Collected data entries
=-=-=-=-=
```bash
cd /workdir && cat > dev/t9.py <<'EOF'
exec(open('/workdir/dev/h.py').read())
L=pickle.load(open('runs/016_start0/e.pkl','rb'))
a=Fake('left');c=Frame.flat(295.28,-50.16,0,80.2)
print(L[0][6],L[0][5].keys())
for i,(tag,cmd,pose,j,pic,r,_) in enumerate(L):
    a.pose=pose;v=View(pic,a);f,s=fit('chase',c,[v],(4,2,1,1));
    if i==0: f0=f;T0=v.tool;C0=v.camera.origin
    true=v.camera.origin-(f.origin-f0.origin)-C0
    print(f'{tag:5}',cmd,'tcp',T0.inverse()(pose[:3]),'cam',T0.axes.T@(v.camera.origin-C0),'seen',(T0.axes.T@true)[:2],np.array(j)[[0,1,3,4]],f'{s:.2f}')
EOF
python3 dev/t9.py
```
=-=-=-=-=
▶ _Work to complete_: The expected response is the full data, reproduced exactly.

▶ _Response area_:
```bash
cd /workdir && cat > dev/t9.py <<'EOF'
exec(open('/workdir/dev/h.py').read())
L=pickle.load(open('runs/016_start0/e.pkl','rb'))
a=Fake('left');c=Frame.flat(295.28,-50.16,0,80.2)
print(L[0][6],L[0][5].keys())
for i,(tag,cmd,pose,j,pic,r,_) in enumerate(L):
    a.pose=pose;v=View(pic,a);f,s=fit('chase',c,[v],(4,2,1,1));
    if i==0: f0=f;T0=v.tool;C0=v.camera.origin
    true=v.camera.origin-(f.origin-f0.origin)-C0
    print(f'{tag:5}',cmd,'tcp',T0.inverse()(pose[:3]),'cam',T0.axes.T@(v.camera.origin-C0),'seen',(T0.axes.T@true)[:2],np.array(j)[[0,1,3,4]],f'{s:.2f}')
EOF
python3 dev/t9.py
```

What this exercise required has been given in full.